Она идет, глотая непосильный надуманный груз – ей теперь жить где-то, ничего не зная о любимом, да и не имея права это узнать. Он идет рядом, и на плечах его огромный, вялый, красный вырванный язык, Бог знает, откуда он взялся и так безвольно и несуразно лежит, кривя мужские плечи, лишившись арки неба, сужающейся глотки и чеканок губ. Стебель языка надломлен, а корни его давно не знали влаги. Снег померк и стал похож на пепел, цвета птичьего пера в руке Лидии, раскрытых глаз Марка Феликса, обрушившегося на Караганду неба.
И вдруг он сам спасает ситуацию – а научи меня, Лида, языку поволжских немцев? Марийка учит, но она еще малышка. Я буду приходить к тебе на уроки.
1998. 2001.
Шар чувства зреет один на двоих.
Йоханна узнает в сырой, стекающей скульптуре себя.
Восходит мяч луны. Рыба и меч в рукопашной схватке, близнецы идут друга на друга. Лишь шар чувства зреет один на двоих.
Германия не пускает в себя Йоханну. Девушке кажется, что говорящие на немецком языке стучат ей по макушке барабанными палочками. Она все понимает и сама говорит, но ей мнится, что ее немецкий похож на создание Франкенштейна, он слеплен из случайно оживших слов – песенок, сказок и прибауток отца, рассказов напуганных ссылкой бабушек, обрывков уроков, радиопередач, кинофильмов… Она вибрирует и хочет в мир понятных слов, где все прозрачно.
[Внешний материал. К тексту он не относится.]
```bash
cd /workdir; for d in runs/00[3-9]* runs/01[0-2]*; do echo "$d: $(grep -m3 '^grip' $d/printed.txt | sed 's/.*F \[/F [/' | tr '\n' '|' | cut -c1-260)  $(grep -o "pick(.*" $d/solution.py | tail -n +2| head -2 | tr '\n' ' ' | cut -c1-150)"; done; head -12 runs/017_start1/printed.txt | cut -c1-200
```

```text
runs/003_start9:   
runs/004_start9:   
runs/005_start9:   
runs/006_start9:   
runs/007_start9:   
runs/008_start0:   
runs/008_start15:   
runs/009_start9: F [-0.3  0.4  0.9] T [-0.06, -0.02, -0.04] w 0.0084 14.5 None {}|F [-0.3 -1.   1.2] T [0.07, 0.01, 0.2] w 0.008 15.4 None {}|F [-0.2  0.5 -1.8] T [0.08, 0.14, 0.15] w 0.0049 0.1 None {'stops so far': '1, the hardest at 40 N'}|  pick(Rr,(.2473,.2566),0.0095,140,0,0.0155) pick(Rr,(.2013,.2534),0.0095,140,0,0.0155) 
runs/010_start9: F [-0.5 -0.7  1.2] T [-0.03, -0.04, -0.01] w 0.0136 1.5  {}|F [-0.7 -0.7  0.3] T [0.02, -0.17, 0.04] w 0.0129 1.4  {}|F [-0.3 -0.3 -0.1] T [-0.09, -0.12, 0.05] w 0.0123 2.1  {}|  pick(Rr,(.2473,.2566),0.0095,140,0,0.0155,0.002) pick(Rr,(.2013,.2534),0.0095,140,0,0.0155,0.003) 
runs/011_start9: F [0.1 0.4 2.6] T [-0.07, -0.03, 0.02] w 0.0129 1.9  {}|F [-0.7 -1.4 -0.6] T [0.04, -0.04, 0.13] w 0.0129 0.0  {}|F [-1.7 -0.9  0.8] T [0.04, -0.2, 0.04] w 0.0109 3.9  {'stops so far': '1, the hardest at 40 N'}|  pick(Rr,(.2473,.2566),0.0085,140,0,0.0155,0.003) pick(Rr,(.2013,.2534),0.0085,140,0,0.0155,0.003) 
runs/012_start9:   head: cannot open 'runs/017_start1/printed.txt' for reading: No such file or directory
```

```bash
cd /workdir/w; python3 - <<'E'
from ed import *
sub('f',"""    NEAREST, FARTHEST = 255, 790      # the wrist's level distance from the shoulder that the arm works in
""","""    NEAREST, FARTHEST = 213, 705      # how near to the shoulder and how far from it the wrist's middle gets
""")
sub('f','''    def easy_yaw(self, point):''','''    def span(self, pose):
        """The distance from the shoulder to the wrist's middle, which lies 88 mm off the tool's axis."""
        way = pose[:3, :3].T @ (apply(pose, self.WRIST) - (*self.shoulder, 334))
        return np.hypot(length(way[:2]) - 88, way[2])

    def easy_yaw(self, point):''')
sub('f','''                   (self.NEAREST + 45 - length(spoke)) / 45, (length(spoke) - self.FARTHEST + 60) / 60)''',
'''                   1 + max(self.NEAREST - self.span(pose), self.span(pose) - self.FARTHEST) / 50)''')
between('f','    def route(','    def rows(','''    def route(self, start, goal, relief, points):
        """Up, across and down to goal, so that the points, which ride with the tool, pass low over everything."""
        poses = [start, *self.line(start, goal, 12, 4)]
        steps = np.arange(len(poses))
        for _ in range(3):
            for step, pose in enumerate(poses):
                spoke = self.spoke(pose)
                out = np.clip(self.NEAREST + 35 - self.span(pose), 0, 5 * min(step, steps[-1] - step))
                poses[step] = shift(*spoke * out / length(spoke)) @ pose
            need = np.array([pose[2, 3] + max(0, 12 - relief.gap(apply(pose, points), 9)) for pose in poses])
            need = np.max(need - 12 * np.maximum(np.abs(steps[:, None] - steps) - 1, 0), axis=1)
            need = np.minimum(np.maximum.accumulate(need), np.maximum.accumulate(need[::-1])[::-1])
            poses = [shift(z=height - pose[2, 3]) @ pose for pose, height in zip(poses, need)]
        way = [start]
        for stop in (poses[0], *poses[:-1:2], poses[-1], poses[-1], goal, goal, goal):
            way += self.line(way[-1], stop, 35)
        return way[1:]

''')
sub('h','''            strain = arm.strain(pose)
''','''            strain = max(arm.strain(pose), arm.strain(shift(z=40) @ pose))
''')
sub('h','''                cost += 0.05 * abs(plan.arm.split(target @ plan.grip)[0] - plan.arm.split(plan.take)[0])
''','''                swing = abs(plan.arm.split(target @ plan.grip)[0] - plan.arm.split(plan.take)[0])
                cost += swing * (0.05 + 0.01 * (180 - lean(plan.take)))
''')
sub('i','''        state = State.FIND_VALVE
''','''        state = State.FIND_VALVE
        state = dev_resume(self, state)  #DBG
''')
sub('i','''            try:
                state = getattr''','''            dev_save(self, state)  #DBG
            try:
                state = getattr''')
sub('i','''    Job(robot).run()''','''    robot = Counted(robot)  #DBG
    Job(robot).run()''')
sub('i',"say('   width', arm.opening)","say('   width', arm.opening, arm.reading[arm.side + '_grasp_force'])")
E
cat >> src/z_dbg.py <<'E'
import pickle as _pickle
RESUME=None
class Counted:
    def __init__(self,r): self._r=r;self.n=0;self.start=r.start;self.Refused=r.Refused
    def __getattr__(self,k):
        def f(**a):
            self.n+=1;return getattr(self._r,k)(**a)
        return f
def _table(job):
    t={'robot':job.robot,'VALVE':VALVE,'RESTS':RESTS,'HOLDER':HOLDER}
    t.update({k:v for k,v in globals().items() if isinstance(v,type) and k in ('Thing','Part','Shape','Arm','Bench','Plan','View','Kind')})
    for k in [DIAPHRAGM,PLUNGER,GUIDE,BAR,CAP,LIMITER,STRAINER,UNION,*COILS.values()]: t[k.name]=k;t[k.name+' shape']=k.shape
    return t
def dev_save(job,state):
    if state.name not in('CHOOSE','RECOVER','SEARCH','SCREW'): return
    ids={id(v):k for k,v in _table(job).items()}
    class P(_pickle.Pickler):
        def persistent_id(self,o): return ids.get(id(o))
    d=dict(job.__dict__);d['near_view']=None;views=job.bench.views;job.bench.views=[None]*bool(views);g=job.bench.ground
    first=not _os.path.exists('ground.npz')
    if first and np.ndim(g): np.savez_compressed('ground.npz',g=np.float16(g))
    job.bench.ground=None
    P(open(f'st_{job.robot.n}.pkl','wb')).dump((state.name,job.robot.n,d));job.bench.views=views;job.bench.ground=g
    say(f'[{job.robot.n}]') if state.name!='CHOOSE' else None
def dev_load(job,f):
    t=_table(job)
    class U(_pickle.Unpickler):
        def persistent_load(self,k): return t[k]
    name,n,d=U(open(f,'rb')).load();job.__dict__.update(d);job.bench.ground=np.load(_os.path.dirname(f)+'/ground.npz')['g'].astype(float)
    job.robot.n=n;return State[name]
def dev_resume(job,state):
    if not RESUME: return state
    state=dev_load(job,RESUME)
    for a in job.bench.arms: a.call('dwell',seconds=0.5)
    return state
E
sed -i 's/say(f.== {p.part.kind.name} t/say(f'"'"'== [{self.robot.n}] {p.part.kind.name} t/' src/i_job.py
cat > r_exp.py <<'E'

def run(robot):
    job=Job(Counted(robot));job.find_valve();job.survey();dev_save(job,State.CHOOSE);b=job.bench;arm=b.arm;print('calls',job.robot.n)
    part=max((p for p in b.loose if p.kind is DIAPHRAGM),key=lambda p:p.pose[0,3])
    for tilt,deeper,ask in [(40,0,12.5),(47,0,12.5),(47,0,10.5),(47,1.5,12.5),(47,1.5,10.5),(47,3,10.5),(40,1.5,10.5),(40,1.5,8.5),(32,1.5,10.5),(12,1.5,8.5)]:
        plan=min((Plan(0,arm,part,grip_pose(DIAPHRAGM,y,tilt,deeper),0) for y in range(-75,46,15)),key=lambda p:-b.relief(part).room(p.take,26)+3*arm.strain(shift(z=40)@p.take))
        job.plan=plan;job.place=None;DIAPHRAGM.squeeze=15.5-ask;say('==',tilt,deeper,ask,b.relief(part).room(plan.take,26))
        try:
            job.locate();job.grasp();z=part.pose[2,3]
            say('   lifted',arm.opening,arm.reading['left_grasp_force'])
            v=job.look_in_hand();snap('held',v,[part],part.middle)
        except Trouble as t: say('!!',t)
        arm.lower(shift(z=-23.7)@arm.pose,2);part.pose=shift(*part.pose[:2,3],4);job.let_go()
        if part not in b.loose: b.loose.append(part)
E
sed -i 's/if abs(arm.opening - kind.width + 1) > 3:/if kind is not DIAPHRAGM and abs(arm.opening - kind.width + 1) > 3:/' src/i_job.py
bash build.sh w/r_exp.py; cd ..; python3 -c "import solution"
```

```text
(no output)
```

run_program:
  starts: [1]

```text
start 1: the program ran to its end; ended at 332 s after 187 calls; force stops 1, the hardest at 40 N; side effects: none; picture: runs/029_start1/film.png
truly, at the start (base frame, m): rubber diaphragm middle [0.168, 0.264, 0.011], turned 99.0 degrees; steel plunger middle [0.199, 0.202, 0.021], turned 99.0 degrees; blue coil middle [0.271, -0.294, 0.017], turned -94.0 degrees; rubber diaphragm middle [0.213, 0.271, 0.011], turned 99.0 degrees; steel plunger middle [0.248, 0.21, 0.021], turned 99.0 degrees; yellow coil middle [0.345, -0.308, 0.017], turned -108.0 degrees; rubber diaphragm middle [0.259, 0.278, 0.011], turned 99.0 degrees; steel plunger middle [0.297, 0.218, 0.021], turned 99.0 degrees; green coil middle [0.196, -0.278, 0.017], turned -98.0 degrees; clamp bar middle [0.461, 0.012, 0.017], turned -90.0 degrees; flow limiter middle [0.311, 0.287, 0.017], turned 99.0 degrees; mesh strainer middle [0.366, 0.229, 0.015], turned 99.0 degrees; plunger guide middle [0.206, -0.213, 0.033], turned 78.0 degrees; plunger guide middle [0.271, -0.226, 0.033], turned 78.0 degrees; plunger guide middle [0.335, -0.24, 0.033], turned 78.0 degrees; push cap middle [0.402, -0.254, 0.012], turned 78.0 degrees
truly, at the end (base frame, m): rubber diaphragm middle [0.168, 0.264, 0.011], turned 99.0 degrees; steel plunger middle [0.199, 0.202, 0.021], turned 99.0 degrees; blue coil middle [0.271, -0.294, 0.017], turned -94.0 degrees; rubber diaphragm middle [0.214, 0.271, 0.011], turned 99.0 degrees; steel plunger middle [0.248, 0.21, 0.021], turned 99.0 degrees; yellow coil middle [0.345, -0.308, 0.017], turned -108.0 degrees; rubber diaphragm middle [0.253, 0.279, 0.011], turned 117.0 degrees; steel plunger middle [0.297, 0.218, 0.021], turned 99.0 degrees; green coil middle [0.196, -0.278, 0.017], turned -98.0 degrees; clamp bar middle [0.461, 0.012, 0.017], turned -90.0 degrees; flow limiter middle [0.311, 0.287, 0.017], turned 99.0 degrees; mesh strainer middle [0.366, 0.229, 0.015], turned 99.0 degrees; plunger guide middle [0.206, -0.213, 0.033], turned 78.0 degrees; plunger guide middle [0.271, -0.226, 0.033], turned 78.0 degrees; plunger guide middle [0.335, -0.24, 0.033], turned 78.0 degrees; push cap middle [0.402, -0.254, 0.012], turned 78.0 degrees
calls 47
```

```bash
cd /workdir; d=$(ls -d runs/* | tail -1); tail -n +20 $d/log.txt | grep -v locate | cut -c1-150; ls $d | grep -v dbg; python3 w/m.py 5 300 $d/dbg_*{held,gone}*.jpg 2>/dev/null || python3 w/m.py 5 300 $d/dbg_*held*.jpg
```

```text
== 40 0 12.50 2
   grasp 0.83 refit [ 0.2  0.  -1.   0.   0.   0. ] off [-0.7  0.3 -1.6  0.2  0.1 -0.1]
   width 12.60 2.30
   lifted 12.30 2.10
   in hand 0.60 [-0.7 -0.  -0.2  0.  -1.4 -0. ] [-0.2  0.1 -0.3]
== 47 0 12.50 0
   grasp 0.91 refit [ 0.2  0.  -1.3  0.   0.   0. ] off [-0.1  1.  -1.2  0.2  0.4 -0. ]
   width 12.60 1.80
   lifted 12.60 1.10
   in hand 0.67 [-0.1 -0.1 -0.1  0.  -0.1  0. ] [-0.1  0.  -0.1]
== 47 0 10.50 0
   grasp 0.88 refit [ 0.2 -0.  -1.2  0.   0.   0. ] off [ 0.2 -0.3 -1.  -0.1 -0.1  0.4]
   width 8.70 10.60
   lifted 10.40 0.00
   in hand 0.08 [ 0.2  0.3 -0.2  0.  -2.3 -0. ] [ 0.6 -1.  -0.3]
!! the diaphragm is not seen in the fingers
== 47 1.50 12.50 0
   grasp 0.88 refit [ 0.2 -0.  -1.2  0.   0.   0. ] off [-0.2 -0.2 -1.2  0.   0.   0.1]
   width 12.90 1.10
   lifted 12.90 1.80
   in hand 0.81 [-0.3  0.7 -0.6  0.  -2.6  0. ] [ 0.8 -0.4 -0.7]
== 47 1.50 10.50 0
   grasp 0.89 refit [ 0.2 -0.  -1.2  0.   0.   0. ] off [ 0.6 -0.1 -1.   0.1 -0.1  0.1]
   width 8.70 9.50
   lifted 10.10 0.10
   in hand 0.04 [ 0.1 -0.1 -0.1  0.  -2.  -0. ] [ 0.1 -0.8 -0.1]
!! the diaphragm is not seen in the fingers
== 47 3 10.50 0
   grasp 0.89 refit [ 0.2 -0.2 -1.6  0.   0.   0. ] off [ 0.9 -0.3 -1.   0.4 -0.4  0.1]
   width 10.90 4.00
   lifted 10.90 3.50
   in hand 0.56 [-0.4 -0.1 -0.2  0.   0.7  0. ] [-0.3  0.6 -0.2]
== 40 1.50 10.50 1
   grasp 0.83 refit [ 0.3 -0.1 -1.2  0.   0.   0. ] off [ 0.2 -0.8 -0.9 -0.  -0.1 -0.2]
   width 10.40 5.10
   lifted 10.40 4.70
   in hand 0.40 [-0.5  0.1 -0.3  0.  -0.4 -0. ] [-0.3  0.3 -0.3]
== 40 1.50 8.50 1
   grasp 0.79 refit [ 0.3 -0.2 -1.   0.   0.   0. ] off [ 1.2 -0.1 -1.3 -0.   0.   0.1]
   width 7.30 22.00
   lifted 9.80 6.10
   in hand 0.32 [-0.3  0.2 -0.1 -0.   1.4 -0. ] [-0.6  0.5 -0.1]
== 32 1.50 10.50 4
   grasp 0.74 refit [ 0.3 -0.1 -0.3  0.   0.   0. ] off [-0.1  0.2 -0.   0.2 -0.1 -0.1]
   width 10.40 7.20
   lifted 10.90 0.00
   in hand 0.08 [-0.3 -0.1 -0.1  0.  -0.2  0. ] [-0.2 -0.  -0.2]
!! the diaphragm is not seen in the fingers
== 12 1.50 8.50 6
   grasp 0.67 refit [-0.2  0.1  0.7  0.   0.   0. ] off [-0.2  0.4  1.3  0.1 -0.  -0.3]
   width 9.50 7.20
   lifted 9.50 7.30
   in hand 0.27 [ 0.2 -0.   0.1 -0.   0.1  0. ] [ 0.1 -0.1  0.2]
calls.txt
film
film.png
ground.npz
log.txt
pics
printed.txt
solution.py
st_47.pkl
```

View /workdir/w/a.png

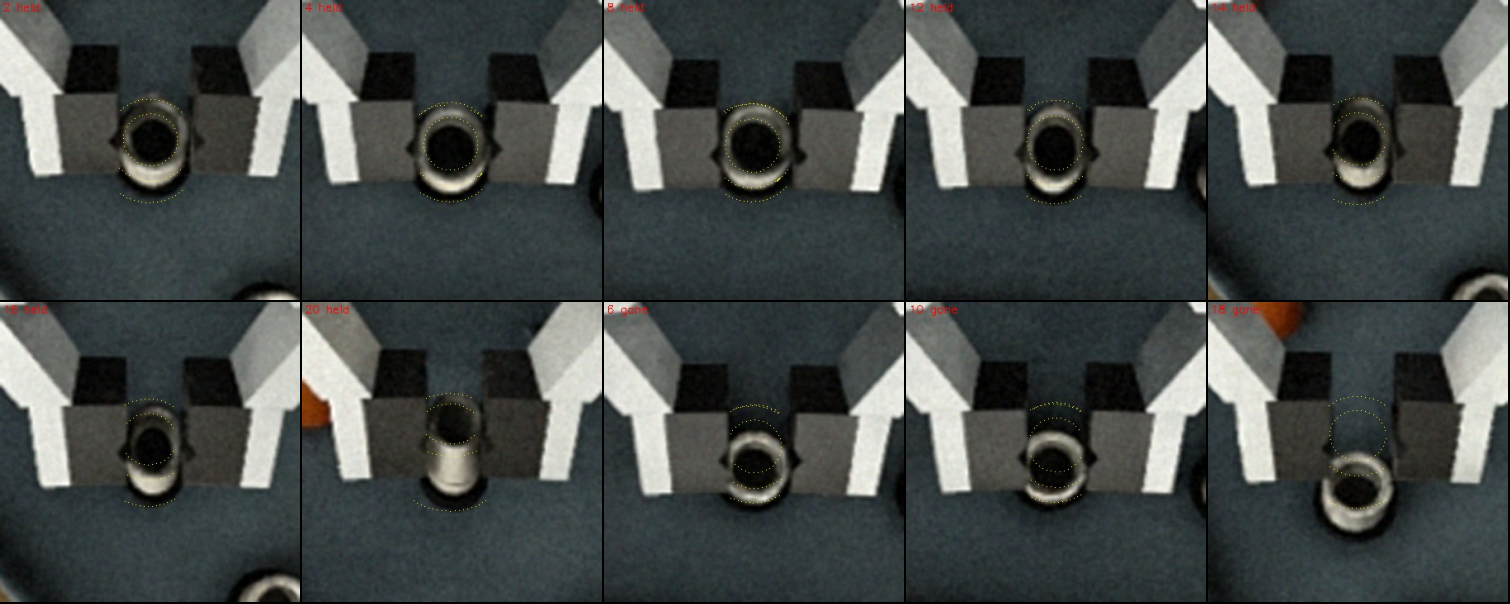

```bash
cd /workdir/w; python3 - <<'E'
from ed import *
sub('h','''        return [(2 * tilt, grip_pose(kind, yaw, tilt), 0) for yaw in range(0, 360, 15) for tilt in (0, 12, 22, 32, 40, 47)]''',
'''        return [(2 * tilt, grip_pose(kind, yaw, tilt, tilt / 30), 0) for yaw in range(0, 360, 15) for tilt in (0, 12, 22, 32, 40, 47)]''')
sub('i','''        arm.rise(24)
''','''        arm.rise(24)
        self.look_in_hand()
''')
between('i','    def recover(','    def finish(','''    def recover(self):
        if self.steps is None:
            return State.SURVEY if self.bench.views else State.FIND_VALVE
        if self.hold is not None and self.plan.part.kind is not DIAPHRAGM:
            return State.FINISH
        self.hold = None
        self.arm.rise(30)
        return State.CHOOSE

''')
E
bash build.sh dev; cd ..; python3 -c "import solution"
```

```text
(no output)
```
Их делегацию провожают два волонтера: часть группы возвращается сегодня в Казахстан, другая – в Россию. Один волонтер – высокий, светловолосый мальчик, с мягким взглядом. Она глядит на него во все глаза. Его взгляд тоже изумлен.
Увы, она невезучая, их будет провожать не он. Йоханна уходит, отчаянно оглядываясь, не зная, как поступить. Она и ее спутники уже сворачивают за угол, как вдруг этот светлый мальчик догоняет ее, трогает за рюкзак, поворачивает к себе…
– Mein Traum wurde Wirklichkeit56, – голубой взгляд.
На свою ладонь он записывает номер ее телефона. Его зовут Юлиан.
А потом – дождь стеной. Ее поездки в Германию. Не в страну, а к нему. Беловолосый, смотрящий горе, он встречает в аэропорту, дрожит, когда она рядом, ее горло охватывает восторг. В его квартире лишь надувной матрац, телевизор и микроволновка, окна настежь; в сладком поту, они не наглядятся друг на друга. Ей двадцать три, а она еще не раскрылась… Но как им хорошо! Шестое небо вокруг. Однажды она проскользнет мимо него в аэропорту и будет смотреть, как он, встречая ее, нервно ходит и вслух считает свои шаги, его худые ключицы под футболкой родные: он на расстоянии шепота.
Четыре поездки. Когда Йоханна полюбит Германию, Юлиан исчезнет, безболезненно, легко. Она оттолкнет его от себя. Он дух, он часть ее внутренней свободы. Его не было. Германия мифологична, она держит на ниточках сказочные существа, запуская их в клетку к тем, кто ощущает себя в Германии, как в неволе. Юлиана можно кормить с руки, он всеядный, смешливый, его мимические морщинки прячут в себе младенцев их чувств, не боясь их разбудить, линии жизни на его ладонях – круговые, ибо он – время, то время, пока в ее сознании не замерцает очажок «я люблю Германию».